«D’un coup, les frontières se ferment»
Les deux initiatives agricoles nous ont obligés à nous interroger sur la sécurité alimentaire en Suisse. Voulons-nous produire toujours moins de denrées alimentaires dans le pays et, par ricochet, stimuler les importations? À l’heure du coronavirus, la question est d’importance, la pandémie ayant montré qu’en situation de crise, c’est le chaque État pour soi. Dans l’«Aargauer Zeitung», Ueli Haudenschild, membre de la direction de l’Office fédéral pour l’approvisionnement économique du pays, énumère les défis à relever pour assurer la sécurité alimentaire.
mardi 14 septembre 2021
Actuellement, la Suisse couvre environ 60% de ses besoins en denrées alimentaires. Par comparaison: durant la Seconde guerre mondiale, sous le Plan Wahlen, le taux d’autosuffisance alimentaire était de 59%. Malgré la croissance démographique, le taux n’a pas baissé. Son maintien est à mettre au crédit surtout des gains d’efficacité dans l’agriculture: «Le perfectionnement des machines, les pesticides et les engrais ont permis cela. Le taux serait encore plus élevé si 30% des aliments n’étaient pas perdus par le gaspillage alimentaire», révèle M. Haudenschild.

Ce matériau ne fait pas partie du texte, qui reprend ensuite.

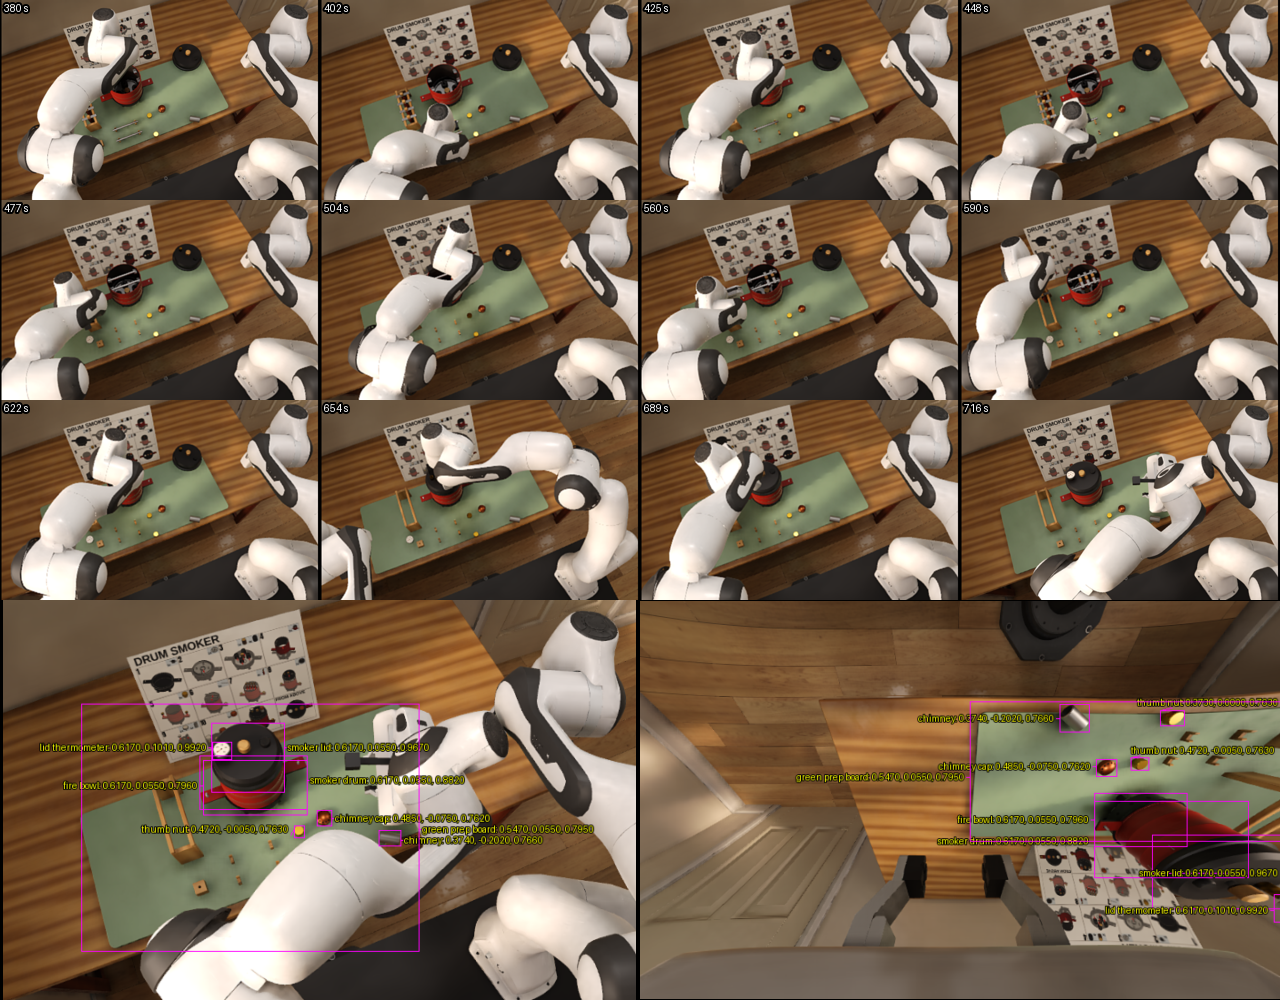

Forte dépendance de l’étranger
La Suisse n’en reste pas moins fortement dépendante de l’étranger. Les engrais et les semences, en particulier, doivent être importés dans leur quasi-totalité. Il existe encore une production indigène de semences, mais seulement pour les céréales, explique M. Haudenschild. Par contre, les semences pour le colza ou la betterave sucrière doivent être importées en intégralité. Les carburants et près de la moitié des aliments pour animaux viennent aussi de l’étranger. L’offre de denrées alimentaires et le maintien de la sécurité de l’approvisionnement représentent une affaire complexe qui ne supporte aucune défaillance: «La transformation, le conditionnement, le transport, les moyens de paiement: aucun maillon de la chaîne ne doit manquer», poursuit M. Haudenschild.
En cas de crise prolongée, la Suisse devrait modifier radicalement son agriculture et son alimentation pour pouvoir subvenir à ses besoins. Un régime alimentaire d’origine végétal permettrait de produire suffisamment de calories en Suisse. Il faudrait toutefois que les semences, les engrais et le carburant soient disponibles en suffisance. Ce qui est tout sauf sûr dans un environnement globalisé. En cas de crise, relève M. Haudenschild, c’est chaque État pour soi. «La pandémie a montré que les frontières peuvent se fermer d’un coup et que les biens ne passent plus.» Pays enclavé, la Suisse a également moins de voies d’importation sûres: «En 2018, lorsque le manque d’eau a empêché la navigation sur le Rhin, il a fallu libérer des réserves obligatoires pour les engrais, l’huile alimentaire et le fourrage. Finalement, seul le fourrage a été utilisé, mais cet incident a révélé la vulnérabilité du Rhin en tant que voie d’importation.»
La production indigène reste importante
Pour la production de denrées alimentaires, la Suisse demeure fortement tributaire de l’étranger. Les propos de M. Haudenschild montrent cependant aussi que ne compter que sur les importations serait une erreur. Chaque pays doit produire en fonction de ses points forts et des atouts que lui confère la géographie. Ce faisant, il veillera à prendre en compte aussi les prestations qui sont particulièrement importantes pour sa population. La production indigène de denrées alimentaires demeure un enjeu éminemment crucial, y compris dans un monde de plus en plus interconnecté. Il ne faut pas céder à la légère les maillons de la chaîne de production alimentaire que l’on peut soi-même contrôler.